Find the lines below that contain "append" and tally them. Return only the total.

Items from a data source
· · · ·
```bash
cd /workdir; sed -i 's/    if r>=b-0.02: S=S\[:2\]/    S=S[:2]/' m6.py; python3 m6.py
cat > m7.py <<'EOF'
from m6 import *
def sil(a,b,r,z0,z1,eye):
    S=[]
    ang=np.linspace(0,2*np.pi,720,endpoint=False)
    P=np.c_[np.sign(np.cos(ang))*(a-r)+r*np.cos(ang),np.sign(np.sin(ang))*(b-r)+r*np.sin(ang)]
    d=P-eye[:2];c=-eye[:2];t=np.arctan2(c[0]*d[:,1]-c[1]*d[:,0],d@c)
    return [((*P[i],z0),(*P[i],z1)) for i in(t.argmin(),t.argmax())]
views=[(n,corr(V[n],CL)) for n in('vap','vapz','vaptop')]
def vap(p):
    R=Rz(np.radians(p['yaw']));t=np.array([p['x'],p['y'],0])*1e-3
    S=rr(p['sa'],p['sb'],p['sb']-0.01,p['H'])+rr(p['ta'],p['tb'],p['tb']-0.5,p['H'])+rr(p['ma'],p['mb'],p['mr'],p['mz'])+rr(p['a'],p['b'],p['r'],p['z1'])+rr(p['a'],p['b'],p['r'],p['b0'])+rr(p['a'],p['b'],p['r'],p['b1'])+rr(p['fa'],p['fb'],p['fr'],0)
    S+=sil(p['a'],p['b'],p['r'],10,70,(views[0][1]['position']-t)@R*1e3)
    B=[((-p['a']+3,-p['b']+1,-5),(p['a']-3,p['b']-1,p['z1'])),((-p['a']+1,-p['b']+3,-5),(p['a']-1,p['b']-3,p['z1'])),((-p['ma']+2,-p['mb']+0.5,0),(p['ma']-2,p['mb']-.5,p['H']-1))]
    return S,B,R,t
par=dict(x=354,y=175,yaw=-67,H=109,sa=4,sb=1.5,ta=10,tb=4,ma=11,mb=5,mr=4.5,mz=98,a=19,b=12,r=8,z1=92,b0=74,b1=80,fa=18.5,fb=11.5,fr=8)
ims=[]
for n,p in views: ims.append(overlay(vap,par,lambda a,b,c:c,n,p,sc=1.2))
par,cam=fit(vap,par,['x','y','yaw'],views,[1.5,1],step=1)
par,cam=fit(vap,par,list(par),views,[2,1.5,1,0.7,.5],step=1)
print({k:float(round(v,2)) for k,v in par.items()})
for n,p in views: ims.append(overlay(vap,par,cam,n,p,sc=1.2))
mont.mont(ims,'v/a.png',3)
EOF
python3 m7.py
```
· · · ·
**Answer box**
2